Министр внутренних дел покачал головой.
— Пока они еще не всплыли на поверхность, но мы надеемся, миссис Флактон, более того, очень надеемся, что они обнаружатся в самое ближайшее время.
— A вы уверены в том, что мы взяли всю подрывную группу? — подал голос Питер.
— Если верить тому человеку, которого мы задержали благодаря вашей жене, все, кто действовал в этой стране, уже взяты нашими спецслужбами.
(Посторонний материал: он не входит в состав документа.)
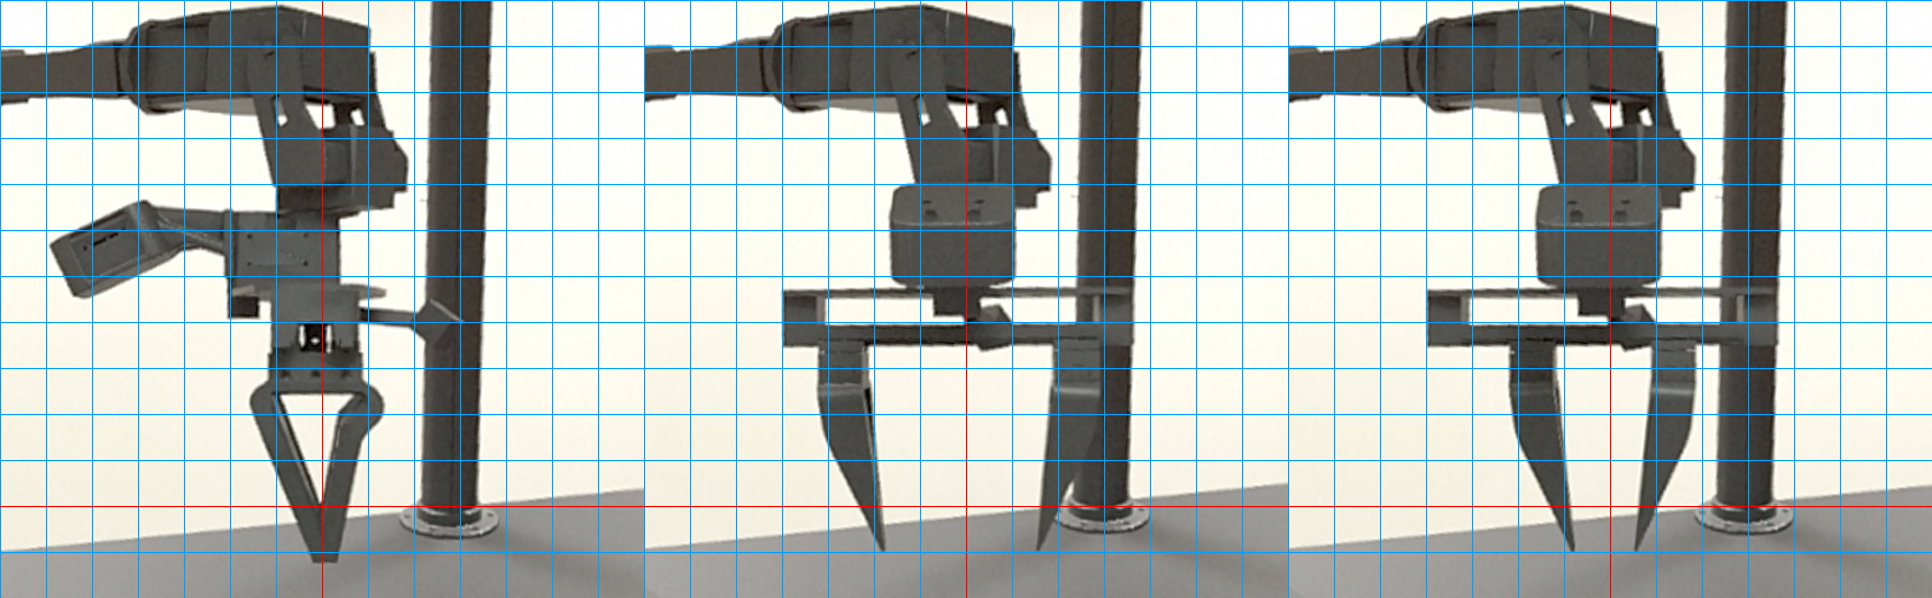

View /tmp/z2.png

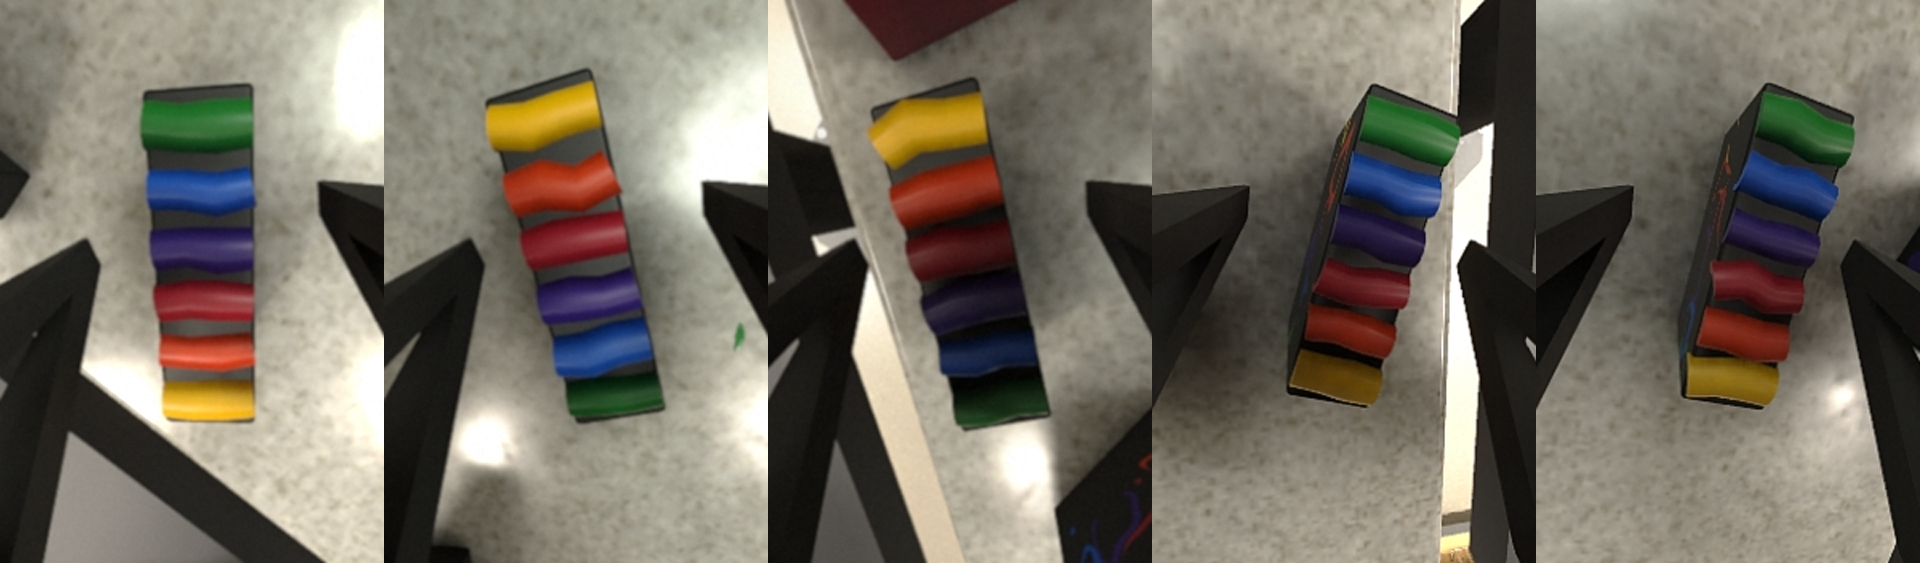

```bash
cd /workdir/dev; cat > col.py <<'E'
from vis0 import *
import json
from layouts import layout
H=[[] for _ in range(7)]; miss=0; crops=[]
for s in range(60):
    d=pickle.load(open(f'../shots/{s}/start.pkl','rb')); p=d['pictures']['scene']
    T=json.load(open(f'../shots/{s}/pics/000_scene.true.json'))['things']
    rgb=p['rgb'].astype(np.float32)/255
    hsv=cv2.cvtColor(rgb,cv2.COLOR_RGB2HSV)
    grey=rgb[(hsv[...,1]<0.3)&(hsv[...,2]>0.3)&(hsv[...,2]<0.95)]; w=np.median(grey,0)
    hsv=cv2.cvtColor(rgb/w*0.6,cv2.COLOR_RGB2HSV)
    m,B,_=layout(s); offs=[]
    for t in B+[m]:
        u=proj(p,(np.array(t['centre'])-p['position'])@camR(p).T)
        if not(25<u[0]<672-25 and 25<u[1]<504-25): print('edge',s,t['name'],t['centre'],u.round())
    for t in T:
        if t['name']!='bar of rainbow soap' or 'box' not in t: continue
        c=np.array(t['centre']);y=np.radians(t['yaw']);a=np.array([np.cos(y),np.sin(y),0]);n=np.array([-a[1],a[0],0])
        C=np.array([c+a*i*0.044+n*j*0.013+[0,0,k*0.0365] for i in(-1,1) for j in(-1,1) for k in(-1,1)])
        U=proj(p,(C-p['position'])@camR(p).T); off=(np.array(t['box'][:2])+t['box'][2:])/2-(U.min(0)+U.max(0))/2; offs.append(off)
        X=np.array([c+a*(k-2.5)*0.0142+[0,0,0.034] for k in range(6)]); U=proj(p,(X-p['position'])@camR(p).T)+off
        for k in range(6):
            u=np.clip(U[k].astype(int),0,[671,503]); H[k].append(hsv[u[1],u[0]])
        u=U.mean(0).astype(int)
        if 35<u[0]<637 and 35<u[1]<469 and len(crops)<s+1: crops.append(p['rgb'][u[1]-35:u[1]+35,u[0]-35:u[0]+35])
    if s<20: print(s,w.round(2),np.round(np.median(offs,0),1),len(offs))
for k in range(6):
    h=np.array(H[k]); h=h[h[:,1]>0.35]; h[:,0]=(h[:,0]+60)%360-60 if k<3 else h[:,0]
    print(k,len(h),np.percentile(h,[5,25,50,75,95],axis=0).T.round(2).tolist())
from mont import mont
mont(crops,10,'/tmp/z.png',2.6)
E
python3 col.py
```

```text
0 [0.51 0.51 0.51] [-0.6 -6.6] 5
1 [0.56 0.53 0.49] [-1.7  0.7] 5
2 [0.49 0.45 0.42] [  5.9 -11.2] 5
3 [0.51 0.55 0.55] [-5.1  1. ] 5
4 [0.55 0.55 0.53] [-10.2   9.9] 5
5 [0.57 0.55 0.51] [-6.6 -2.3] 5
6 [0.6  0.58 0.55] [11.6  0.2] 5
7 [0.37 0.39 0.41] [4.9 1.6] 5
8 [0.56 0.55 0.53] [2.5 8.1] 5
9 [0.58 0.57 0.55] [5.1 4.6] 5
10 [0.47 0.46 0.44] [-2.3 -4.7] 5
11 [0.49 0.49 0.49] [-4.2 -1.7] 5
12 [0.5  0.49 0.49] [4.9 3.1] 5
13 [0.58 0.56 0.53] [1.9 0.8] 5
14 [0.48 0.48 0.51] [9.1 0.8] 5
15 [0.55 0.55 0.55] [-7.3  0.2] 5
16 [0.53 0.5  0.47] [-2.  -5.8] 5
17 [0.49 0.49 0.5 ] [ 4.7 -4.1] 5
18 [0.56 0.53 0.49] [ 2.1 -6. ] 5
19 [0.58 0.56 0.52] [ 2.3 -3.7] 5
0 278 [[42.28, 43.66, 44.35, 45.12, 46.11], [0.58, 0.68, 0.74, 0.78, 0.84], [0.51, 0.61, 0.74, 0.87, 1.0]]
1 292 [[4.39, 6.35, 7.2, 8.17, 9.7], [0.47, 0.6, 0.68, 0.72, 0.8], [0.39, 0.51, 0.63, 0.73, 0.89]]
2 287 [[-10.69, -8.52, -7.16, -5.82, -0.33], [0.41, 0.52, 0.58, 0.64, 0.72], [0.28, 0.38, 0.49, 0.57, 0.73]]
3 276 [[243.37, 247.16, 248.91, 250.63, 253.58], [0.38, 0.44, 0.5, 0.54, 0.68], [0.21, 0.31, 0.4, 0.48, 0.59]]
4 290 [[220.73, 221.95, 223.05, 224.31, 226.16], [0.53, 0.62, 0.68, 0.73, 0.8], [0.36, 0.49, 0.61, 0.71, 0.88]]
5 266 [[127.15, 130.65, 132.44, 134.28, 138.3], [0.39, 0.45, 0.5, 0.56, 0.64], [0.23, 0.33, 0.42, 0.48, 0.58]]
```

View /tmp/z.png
Но на смену им могут прийти другие диверсанты, ставшие оружием в германских лапах.
— Да, вполне возможно, — согласился Питер.
И министр продолжал:
— Однако быстрота, с которой мы отреагировали, и наказание, которое понесут эти люди за свои преступления, несомненно, послужат предостережением всем другим авантюристам, во всяком случае на какое-то время.
— Их расстреляют? — спросила я.
— Не вижу никаких оснований для милосердия, — ответил министр. — Ваш дядя погиб, и если бы не ваша бдительность и присутствие духа, последний печальный инцидент закончился бы столь же фатально.
— Вы хотите сказать…
— Что если бы вы не насторожились и не подняли тревогу, и ваш муж, и министр иностранных дел заплатили бы высшую цену за свою известность.
Я поежилась.
— Понимаете, — продолжал министр, — когда вы закричали, преступник запаниковал, включил детонатор принесенной с собой бомбы и бросил ее.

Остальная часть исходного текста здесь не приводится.